Saturday 16 December 2006

Of Ks and Big Ps

In that subculture, of course, Ks and Big Ps could be all sorts of things...

Seriously, I think that they're actually getting frightened. No, not them. The Met (itself no stranger to the K or the Big P).

If anyone is ever charged, despite the incontrovertible fact of the sale of knighthoods and peerages over long years and including by both main parties at present, then, 18 months down the line, the Met would be looking, at best (yes at best!) at subjugation to the Mayor for London and to the Greater London Authority, and quite possibly at separate constabularies for each London Borough. And no more Ks or Big Ps.

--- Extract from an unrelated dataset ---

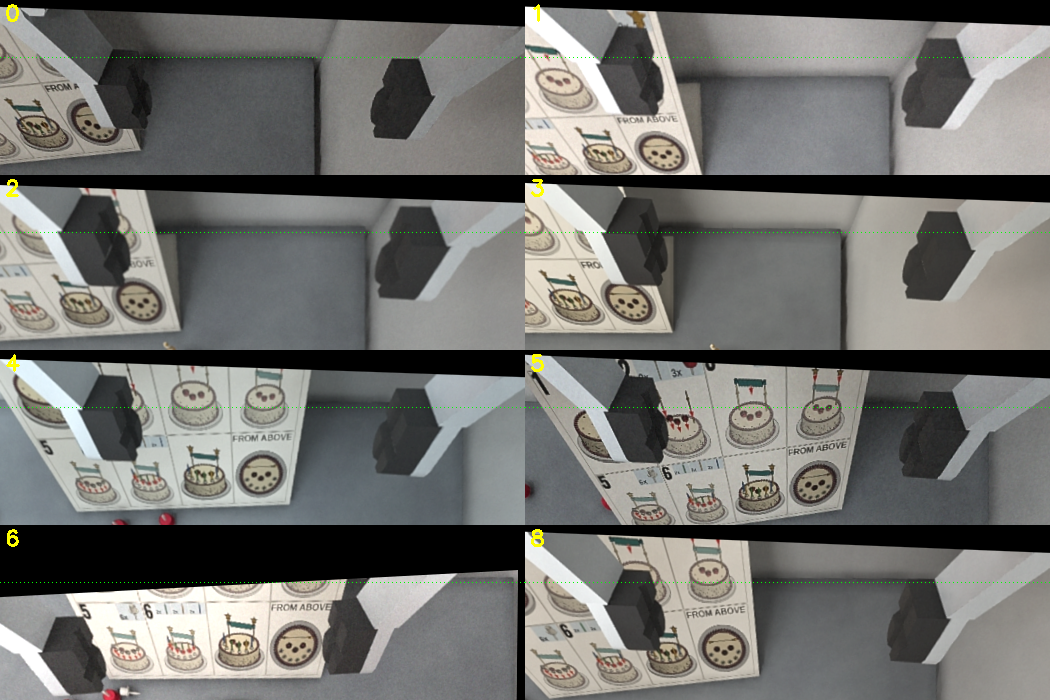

They've been warned, and they've heeded the warning. Hence no caution when interviewing the man who must be guilty if anyone else is, as someone else clearly must be: they wouldn't dare charge him, so they can't and won't charge anyone.

Ks and Big Ps all round, then?

1 comment:

  1. Are you seriously suggesting that kighthoods and peerages are not sold in this way? It's just that the Police have ignored it up to now, because no one has made a formal complaint.

    And no one ever got a peerage without the approval (however grudging) of the Prime Minister.

    The Met have given up on this (otherwise they'd have had to caution Blair), and shame on them for doing so. On reflection, it isn't even to save the Met (although there is that element): it's just because senior Met officers expect their own Ks and Big Ps as perks of the job, and have been warned that there will be no more unless this matter is dropped. So it has been.